Reputation: 7360
How do I access the fields of user defined types when they are nested ? When I tried it using dot notation it failed:
ERROR: "v_zoo.bear_object.animal_name" is not a known variable
LINE 8: v_zoo.bear_object.animal_name='Mishka';
For example, how do I "compile" this code ?
sqls $ cat animal.sql
DROP TYPE IF EXISTS zoo_t CASCADE;
CREATE TYPE zoo_t AS (
wolf_object animal_t,
bear_object animal_t
);
DROP TYPE IF EXISTS animal_t CASCADE;
CREATE TYPE animal_t AS (
animal_id integer,
animal_color varchar,
animal_name varchar
);
CREATE OR REPLACE FUNCTION animal_func()
RETURNS void AS $$
DECLARE
v_animal animal_t;
v_zoo zoo_t;
BEGIN
v_animal.animal_name:='Chupacabras';
v_zoo.bear_object.animal_name='Mishka';
END;
$$ LANGUAGE PLPGSQL;
Trying to run it:
sqls $ psql dev < animal.sql
DROP TYPE
CREATE TYPE
NOTICE: drop cascades to 2 other objects
DETAIL: drop cascades to composite type zoo_t column wolf_object
drop cascades to composite type zoo_t column bear_object
DROP TYPE
CREATE TYPE
ERROR: "v_zoo.bear_object.animal_name" is not a known variable
LINE 8: v_zoo.bear_object.animal_name='Mishka';
^
sqls $
Upvotes: 0
Views: 1297
Reputation: 647
To access the composite type in postgres,
SELECT (v_zoo).wolf_object.animal_color FROM TABLE;
Accessing composite value type was not there in postgres when this question was asked but we can simply do it by sql way now. It got supported by postgres
from 9.6.
To know more about it, you can read here.
Upvotes: 1
Reputation: 324455
Looks like a PL/PgSQL deficiency. In normal SQL you can do so with
test=> WITH x(zoo) AS (VALUES(ROW( ROW(1, 'red', 'panda')::animal_t, ROW(2, 'black', 'bear')::animal_t )::zoo_t))
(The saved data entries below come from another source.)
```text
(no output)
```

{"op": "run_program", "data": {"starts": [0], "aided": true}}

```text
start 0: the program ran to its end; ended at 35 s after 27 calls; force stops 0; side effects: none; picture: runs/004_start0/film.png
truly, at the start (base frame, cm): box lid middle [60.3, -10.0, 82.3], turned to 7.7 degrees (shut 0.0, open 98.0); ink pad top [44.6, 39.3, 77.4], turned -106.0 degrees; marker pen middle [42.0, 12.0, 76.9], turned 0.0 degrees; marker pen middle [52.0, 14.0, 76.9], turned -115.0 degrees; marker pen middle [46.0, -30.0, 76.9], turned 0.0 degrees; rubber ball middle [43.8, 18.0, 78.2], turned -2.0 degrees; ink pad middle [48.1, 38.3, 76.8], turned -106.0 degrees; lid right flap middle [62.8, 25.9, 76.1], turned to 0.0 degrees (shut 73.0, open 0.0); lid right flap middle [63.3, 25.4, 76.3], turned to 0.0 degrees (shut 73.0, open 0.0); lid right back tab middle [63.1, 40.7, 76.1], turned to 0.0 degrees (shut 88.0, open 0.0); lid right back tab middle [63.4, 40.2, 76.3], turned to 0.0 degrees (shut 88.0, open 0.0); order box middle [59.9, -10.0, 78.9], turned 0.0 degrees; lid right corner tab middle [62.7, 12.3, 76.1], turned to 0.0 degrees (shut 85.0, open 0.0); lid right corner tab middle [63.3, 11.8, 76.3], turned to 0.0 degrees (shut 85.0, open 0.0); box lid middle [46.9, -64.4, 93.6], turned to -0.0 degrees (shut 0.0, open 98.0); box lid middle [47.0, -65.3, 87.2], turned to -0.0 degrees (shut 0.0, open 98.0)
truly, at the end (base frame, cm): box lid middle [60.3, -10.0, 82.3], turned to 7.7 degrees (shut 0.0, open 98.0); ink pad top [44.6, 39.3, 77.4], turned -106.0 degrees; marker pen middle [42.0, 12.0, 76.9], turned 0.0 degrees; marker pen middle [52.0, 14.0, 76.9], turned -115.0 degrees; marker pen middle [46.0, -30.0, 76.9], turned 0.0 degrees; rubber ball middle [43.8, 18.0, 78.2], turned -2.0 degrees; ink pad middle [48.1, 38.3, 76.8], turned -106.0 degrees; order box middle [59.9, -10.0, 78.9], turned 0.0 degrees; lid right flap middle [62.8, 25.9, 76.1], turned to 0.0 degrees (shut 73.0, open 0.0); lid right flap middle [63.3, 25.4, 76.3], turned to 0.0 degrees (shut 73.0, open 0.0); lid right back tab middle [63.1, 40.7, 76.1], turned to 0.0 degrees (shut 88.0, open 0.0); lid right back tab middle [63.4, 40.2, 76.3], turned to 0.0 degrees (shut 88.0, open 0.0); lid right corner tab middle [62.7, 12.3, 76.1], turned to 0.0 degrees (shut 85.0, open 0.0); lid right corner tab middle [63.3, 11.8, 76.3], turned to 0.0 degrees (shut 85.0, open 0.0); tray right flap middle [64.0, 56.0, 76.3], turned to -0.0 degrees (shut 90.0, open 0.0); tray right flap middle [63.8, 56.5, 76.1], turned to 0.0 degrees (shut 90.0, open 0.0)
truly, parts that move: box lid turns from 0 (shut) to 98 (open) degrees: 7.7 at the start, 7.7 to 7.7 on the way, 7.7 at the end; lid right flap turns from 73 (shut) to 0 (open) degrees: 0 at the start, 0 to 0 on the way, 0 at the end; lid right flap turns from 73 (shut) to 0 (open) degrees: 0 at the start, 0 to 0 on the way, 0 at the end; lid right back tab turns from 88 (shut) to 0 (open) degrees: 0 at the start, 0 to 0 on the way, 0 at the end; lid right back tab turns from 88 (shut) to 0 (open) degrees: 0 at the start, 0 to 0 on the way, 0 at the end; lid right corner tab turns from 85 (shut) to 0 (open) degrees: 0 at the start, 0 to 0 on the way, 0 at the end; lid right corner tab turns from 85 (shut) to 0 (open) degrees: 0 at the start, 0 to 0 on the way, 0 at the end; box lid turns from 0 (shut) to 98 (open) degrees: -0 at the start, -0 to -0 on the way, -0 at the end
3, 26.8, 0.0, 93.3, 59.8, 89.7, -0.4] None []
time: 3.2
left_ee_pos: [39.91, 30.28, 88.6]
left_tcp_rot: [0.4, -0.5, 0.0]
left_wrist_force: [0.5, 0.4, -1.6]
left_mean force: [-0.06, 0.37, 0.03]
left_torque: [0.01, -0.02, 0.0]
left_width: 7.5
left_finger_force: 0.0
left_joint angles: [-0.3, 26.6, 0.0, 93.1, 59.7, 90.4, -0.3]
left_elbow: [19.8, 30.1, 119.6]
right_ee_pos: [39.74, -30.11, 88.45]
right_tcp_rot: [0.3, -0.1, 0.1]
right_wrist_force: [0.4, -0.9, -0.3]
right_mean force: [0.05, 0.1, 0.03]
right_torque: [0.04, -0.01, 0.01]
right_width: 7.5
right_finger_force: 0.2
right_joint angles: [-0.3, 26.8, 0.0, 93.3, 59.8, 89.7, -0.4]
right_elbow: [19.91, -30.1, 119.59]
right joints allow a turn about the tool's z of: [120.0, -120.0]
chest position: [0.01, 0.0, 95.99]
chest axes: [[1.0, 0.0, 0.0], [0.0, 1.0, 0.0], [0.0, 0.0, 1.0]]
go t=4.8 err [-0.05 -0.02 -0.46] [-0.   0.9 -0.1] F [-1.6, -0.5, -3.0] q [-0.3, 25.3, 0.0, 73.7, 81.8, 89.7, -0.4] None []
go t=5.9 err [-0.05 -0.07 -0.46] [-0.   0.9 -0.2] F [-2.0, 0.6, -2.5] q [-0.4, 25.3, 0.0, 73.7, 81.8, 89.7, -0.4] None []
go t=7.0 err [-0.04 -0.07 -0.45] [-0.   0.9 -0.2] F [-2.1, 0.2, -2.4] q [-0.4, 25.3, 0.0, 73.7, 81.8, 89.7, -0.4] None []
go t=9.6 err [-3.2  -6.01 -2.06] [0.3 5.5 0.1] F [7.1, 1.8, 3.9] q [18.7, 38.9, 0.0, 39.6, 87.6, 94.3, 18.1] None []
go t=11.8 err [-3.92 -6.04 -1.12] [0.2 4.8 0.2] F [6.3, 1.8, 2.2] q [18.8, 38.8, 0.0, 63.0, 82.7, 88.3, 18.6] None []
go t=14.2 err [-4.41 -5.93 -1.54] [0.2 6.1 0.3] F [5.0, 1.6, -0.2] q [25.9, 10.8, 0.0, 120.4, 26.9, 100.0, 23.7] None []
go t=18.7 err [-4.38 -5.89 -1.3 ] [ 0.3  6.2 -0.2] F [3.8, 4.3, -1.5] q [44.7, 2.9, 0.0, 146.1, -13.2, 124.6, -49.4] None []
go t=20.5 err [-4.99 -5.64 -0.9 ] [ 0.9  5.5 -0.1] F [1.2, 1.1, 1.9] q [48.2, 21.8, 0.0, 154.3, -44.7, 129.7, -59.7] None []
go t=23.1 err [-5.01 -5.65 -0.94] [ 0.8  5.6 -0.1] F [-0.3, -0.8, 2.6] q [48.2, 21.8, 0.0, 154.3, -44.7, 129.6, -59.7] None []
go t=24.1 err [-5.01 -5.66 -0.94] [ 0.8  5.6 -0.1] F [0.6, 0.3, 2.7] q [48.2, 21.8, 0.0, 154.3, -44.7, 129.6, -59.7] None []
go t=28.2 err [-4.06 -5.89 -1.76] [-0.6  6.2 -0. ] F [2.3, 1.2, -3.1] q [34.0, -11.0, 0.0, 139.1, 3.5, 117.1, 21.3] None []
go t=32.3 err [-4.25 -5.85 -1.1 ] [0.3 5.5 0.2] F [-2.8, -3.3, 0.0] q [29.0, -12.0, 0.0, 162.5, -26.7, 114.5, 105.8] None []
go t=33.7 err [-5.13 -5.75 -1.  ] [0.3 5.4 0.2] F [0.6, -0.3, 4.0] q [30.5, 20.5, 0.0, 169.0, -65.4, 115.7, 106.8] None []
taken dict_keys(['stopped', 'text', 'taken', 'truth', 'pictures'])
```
SELECT (zoo).bear_object.animal_color FROM x;
animal_color
--------------
black
(1 row)
but pl/pgsql doesn't accept the same form:
test=> CREATE OR REPLACE FUNCTION animal_func()
RETURNS void AS $$
DECLARE
v_animal animal_t;
v_zoo zoo_t;
BEGIN
v_animal.animal_name:='Chupacabras';
(v_zoo).bear_object.animal_name='Mishka';
END;
$$ LANGUAGE PLPGSQL;
ERROR: syntax error at or near "("
LINE 8: (v_zoo).bear_object.animal_name='Mishka';
so I think it's a bug/oversight/limitation. Consider raising it on pgsql-bugs.
You can access it by unpacking it into a temp var, modifying it, and storing it again, but it's hideously inefficient.
CREATE OR REPLACE FUNCTION animal_func()
RETURNS void AS $$
DECLARE
v_animal animal_t;
v_zoo zoo_t;
BEGIN
v_animal := v_zoo.bear_object;
v_animal.animal_name := 'Mishka';
v_zoo.bear_object := v_animal;
END;
$$ LANGUAGE PLPGSQL;
That said: I don't suggest using plpgsql to do this kind of pseudo-OO stuff. SQL is not OO and doesn't play well with nested user defined composite types. It's very inefficient to modify things - most things in SQL are immutable so new copies are made when you modify values. Iterative change and procedural code works appallingly poorly.
You should seek to work with sets and relations. Construct new values in one pass, don't iteratively modify them and set fields one by one. Use relationships rather than having one object contain another.
Also, please drop the hungarian notation. Ugh.